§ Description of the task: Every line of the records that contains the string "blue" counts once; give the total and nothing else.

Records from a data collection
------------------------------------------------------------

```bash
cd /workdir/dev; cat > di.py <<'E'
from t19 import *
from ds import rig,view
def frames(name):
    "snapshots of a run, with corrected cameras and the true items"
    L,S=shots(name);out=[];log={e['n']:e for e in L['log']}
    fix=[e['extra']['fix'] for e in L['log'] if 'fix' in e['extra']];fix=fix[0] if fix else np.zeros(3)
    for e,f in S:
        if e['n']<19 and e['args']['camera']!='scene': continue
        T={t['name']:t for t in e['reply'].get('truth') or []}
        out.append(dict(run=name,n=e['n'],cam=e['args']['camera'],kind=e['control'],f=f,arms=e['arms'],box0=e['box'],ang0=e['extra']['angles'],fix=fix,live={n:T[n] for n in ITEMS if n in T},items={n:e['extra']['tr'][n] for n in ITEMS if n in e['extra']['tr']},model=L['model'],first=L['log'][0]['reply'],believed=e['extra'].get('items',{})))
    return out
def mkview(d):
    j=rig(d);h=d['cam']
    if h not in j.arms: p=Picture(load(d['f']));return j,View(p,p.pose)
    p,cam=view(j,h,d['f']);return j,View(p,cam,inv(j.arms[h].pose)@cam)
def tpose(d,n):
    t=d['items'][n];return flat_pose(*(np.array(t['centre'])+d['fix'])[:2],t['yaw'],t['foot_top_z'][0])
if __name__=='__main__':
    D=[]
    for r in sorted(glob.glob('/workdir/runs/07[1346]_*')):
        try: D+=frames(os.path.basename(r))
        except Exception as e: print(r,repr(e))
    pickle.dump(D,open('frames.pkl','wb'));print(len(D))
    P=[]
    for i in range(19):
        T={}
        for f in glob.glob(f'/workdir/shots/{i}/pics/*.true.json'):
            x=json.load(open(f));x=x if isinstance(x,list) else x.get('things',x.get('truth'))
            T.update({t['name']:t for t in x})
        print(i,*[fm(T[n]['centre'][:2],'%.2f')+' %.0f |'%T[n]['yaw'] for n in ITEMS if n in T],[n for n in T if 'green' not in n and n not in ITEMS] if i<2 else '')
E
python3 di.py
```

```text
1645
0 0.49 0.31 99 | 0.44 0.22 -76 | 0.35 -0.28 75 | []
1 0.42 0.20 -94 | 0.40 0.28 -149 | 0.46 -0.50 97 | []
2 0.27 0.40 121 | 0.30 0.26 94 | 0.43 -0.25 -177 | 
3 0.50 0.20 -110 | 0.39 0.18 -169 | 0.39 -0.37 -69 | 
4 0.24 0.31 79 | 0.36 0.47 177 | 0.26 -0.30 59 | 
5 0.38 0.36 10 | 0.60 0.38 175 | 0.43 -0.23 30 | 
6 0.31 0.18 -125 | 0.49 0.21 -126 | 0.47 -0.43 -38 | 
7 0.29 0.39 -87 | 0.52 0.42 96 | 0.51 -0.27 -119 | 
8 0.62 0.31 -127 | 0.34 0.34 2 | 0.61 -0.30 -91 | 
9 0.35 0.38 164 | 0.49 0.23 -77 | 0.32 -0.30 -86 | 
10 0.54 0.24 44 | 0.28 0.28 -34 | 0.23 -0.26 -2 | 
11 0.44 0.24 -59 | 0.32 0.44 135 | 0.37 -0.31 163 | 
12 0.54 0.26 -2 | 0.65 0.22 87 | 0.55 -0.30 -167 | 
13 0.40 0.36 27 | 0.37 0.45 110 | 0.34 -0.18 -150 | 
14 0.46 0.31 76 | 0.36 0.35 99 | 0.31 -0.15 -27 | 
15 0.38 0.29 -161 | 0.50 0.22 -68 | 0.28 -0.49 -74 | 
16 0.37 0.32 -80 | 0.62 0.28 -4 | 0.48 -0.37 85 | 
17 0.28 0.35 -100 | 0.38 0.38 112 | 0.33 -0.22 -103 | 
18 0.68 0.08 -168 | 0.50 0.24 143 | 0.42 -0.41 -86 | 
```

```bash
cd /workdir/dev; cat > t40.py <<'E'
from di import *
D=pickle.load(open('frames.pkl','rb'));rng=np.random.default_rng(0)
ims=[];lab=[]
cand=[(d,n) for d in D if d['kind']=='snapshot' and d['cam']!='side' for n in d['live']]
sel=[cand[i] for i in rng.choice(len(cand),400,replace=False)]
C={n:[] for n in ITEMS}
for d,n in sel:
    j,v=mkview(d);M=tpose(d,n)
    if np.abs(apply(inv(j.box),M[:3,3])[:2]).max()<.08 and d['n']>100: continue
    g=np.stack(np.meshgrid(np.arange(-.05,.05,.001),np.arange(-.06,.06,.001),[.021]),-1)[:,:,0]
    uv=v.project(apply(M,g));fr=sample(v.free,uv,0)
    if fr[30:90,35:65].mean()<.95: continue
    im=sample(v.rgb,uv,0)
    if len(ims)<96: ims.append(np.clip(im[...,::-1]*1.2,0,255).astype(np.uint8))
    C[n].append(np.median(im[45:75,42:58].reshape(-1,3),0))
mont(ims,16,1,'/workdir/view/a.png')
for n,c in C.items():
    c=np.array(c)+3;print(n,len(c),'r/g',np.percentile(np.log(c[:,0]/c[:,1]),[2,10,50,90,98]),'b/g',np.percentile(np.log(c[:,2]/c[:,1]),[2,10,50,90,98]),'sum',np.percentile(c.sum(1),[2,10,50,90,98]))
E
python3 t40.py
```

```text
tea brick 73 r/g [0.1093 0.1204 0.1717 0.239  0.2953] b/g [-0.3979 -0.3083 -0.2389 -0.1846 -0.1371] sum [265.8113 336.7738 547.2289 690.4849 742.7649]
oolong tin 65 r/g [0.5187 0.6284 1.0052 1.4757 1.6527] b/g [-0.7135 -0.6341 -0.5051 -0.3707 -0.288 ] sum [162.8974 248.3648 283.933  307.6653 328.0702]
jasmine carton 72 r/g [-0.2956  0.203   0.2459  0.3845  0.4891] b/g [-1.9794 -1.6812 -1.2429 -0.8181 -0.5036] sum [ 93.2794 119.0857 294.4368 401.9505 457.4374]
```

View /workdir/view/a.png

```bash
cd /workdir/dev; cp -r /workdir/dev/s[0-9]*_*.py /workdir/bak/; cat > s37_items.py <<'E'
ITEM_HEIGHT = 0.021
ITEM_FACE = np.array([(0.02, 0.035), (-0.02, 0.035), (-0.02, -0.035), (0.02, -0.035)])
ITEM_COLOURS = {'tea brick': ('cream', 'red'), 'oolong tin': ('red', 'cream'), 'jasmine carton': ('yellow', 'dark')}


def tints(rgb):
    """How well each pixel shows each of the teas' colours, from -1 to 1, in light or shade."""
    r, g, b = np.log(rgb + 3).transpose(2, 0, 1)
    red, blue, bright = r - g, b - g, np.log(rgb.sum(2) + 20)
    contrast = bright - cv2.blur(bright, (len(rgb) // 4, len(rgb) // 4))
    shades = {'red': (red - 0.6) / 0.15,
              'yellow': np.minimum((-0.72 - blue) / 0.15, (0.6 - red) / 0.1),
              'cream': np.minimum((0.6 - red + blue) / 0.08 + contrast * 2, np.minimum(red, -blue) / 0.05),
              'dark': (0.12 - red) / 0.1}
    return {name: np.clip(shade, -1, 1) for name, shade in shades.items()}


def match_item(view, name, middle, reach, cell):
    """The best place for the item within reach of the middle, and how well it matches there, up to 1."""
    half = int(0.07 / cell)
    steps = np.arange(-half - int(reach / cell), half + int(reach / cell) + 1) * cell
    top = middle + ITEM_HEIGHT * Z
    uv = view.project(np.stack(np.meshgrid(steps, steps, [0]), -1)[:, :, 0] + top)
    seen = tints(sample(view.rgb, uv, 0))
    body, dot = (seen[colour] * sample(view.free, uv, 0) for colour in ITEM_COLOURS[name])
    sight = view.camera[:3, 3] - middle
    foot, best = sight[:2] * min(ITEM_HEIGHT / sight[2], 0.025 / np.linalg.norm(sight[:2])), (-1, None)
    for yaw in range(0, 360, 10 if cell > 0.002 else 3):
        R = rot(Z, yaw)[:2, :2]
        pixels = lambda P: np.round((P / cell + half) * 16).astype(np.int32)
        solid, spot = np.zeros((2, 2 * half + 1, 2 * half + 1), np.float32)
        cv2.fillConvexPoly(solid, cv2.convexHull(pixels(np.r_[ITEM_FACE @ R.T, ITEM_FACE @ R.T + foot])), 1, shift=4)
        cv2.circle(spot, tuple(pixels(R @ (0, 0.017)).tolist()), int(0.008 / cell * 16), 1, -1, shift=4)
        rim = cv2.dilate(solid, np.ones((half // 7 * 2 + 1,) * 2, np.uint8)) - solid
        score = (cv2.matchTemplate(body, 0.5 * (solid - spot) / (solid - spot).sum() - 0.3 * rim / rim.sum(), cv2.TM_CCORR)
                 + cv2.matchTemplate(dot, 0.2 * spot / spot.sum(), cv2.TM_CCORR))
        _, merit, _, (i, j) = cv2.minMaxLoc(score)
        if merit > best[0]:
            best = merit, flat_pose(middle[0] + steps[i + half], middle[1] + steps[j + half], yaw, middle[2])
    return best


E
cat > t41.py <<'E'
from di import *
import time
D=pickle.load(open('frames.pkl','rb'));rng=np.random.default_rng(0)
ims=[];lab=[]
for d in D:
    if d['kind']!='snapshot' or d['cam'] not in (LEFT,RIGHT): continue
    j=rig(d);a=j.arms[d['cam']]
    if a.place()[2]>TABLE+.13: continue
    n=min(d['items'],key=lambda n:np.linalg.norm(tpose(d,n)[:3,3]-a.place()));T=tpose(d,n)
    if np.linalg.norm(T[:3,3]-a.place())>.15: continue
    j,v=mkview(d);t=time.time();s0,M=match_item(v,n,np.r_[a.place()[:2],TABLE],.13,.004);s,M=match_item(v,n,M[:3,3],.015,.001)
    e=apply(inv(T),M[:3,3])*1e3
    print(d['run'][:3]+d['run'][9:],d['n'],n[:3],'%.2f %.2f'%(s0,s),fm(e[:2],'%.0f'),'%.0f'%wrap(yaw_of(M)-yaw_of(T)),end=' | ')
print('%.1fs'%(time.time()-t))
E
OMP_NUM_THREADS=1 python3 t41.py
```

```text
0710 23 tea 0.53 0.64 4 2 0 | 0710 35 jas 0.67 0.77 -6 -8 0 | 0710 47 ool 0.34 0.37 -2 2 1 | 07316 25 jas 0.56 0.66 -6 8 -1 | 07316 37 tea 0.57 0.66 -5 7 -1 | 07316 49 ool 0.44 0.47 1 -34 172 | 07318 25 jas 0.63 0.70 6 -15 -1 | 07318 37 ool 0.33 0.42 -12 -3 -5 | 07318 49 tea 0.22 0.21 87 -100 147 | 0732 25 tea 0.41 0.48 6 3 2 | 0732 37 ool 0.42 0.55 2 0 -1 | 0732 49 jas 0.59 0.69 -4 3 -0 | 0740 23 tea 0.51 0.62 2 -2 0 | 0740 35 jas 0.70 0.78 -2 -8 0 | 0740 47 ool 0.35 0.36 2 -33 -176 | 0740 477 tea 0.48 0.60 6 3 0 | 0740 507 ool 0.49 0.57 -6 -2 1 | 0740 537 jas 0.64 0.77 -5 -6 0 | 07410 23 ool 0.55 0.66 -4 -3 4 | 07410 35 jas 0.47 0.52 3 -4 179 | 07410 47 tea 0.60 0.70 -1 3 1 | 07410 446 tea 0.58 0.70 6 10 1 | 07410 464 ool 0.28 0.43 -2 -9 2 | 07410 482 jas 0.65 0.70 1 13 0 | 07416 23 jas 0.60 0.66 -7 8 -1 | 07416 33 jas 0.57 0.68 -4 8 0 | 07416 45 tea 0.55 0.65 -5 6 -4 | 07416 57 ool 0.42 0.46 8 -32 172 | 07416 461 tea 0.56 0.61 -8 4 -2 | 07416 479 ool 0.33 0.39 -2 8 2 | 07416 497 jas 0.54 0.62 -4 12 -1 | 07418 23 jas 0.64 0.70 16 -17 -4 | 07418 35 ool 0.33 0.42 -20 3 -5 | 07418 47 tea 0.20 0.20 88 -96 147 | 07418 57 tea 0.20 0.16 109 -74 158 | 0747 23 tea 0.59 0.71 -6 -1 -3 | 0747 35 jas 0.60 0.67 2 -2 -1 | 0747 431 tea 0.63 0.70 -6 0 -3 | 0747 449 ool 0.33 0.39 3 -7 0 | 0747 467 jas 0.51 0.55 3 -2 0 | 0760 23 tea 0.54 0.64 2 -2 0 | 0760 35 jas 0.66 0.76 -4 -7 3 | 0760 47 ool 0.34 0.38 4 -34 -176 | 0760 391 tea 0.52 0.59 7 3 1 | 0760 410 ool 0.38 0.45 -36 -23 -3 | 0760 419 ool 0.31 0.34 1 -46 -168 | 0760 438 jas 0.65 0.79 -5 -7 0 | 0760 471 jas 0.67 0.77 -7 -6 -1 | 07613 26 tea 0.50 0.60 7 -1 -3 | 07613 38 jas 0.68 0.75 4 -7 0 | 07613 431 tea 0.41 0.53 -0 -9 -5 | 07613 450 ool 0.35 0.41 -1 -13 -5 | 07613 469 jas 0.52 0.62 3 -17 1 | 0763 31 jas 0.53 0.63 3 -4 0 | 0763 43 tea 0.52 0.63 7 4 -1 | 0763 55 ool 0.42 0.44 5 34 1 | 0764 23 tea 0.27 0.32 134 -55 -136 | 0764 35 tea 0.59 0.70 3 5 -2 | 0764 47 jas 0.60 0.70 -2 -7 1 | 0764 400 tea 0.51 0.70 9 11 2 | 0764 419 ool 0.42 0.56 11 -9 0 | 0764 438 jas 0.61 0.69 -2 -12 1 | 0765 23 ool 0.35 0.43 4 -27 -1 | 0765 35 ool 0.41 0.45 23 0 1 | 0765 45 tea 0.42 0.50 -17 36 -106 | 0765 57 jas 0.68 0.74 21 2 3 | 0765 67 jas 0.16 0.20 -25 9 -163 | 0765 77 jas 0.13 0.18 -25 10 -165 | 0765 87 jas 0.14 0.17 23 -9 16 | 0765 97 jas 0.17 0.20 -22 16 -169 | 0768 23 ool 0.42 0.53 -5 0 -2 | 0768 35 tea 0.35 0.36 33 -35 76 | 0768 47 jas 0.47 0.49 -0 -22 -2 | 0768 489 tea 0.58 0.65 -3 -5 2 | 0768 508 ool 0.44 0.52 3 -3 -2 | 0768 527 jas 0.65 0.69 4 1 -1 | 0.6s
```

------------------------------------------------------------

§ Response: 3